What Is Form I-601?
Form I-601, Application for Waiver of Grounds of Inadmissibility, is the form USCIS uses to forgive most of the inadmissibility findings that would otherwise block a person from receiving an immigrant visa, adjustment of status, or certain other immigration benefits. If a consular officer or USCIS officer determines that you fall within one of the grounds of inadmissibility listed in INA section 212(a), the I-601 is often the door that can remain open.
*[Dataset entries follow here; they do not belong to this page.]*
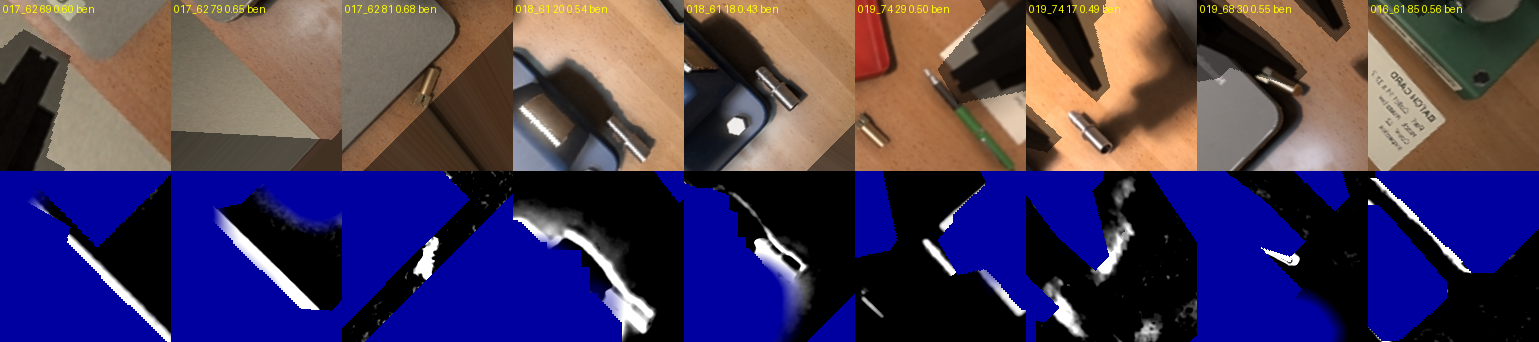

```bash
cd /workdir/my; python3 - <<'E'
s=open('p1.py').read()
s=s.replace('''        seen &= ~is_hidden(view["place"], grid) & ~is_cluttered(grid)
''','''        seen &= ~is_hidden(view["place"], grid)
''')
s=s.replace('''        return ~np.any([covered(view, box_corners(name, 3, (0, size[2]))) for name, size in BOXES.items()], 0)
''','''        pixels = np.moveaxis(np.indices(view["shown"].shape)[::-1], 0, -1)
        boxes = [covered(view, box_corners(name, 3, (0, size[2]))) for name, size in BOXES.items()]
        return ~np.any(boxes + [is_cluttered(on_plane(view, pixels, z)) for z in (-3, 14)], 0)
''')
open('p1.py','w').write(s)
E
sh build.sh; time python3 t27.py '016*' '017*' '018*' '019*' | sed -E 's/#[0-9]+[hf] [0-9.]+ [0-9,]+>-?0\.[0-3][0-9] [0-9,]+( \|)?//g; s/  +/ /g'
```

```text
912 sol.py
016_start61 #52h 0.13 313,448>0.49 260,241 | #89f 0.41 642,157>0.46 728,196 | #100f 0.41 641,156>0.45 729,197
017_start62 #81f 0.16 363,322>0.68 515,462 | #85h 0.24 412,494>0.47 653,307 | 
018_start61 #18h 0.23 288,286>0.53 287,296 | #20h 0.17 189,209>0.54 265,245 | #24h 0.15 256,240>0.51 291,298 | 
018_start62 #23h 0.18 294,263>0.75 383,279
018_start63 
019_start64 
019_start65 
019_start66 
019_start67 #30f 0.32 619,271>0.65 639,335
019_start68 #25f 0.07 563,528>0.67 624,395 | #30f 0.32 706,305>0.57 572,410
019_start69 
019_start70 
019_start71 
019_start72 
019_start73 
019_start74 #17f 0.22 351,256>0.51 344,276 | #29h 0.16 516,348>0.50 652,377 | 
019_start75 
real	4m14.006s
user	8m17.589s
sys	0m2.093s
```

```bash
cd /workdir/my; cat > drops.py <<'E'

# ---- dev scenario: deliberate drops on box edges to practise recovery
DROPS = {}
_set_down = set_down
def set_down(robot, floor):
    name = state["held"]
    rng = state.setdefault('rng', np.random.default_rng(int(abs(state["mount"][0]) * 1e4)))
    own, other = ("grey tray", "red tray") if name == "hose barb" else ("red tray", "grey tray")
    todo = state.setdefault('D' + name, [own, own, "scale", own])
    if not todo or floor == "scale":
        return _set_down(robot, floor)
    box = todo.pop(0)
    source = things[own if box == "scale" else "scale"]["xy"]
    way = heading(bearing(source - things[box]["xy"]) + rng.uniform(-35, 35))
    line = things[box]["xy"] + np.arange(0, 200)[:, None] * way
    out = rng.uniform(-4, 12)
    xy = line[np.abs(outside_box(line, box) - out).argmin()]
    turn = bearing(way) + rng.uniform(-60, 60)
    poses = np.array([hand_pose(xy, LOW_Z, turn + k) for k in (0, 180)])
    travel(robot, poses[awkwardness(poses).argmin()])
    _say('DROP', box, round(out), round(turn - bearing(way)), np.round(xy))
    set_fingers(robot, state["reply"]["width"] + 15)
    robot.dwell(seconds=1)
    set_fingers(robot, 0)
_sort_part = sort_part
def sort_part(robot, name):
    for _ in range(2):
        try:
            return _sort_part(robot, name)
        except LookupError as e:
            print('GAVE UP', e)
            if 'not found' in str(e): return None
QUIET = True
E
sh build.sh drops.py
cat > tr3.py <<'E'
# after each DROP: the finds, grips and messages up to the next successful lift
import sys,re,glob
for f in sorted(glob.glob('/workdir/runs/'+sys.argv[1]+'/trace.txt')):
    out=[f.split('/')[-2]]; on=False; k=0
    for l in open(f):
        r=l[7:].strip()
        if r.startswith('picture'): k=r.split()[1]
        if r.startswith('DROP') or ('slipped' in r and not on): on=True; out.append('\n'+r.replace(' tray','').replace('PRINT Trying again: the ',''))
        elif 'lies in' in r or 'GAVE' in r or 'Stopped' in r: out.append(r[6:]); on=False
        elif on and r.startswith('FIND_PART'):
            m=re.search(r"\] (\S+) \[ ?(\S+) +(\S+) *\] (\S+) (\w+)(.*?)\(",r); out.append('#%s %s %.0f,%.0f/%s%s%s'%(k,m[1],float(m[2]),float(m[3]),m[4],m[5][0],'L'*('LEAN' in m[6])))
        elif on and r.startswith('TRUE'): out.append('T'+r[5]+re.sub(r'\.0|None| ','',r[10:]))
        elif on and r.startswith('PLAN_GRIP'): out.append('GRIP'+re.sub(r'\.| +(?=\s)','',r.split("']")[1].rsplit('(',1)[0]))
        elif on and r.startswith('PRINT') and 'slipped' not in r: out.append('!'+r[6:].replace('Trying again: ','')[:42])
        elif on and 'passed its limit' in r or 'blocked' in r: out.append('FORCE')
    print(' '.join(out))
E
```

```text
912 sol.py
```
For families in Framingham, Brockton, Everett, Lowell, Marlborough, Mattapan, Milford, Randolph, Stoughton, and across Greater Boston, the I-601 waiver is one of the most important tools in humanitarian and family-based immigration practice. A spouse who entered with a different name years ago. A parent with an old marijuana conviction. A young adult who accrued unlawful presence before marrying a U.S. citizen. In each of these situations the I-601 is the form that can keep a family together.
This guide walks through the major waivers available through Form I-601 in 2026, who counts as a qualifying relative, what extreme hardship really means under USCIS Policy Manual Volume 9 and the Board of Immigration Appeals decision in Matter of Cervantes-Gonzalez, the current $1,050 filing fee under 8 CFR 106.2, and the practical steps Massachusetts families should take before filing.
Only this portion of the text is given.